The age distribution was 29.8% under the age of 18, 5.3% from 18 to 24, 32.6% from 25 to 44, 24.4% from 45 to 64, and 7.9% 65 or older. The median age was 36 years. For every 100 females, there were 99.9 males. For every 100 females age 18 and over, there were 99.2 males.

The median household income was $60,380 and the median family income was $70,104. Males had a median income of $46,635 versus $30,179 for females.

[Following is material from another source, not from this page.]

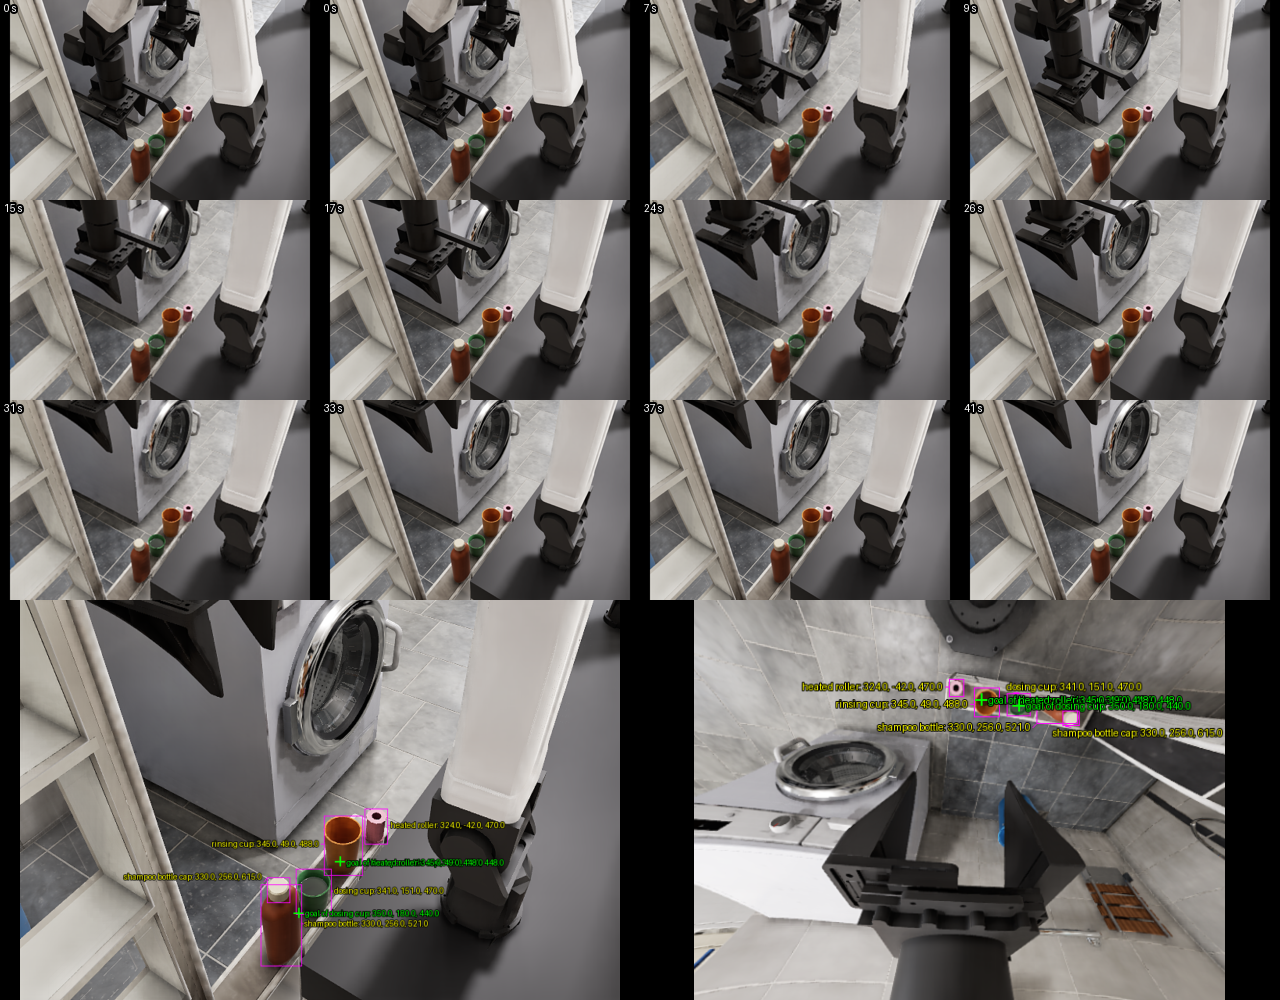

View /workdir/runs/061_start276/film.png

The per capita income for the township was $24,604. About 2.8% of families and 3.8% of the population were below the poverty line, including 3.3% of those under age 18 and 3.4% of those age 65 or over.

Historical population
| Census | Pop. | Note | %± |
|---|---|---|---|
| 1930 | 404 |  | — |
| 1940 | 457 |  | 13.1% |
| 1950 | 462 |  | 1.1% |
| 1960 | 539 |  | 16.7% |
| 1970 | 649 |  | 20.4% |
| 1980 | 750 |  | 15.6% |
| 1990 | 1,129 |  | 50.5% |
| 2000 | 1,485 |  | 31.5% |
| 2010 | 1,681 |  | 13.2% |
| 2020 | 1,698 |  | 1.0% |

==Transportation==

As of 2020, there were 27.61 mi of public roads in Elk Township, of which 11.77 mi were maintained by the Pennsylvania Department of Transportation (PennDOT) and 15.84 mi were maintained by the township.

Pennsylvania Route 472 and Pennsylvania Route 841 are the numbered roads serving Elk Township. PA 472 follows Hickory Hill Road and Lewisville Road along a northwest–southeast alignment through the center of the township. PA 841 follows Chesterville Road along a north–south alignment through the eastern portion of the township.

==Education==
It is in the Oxford Area School District.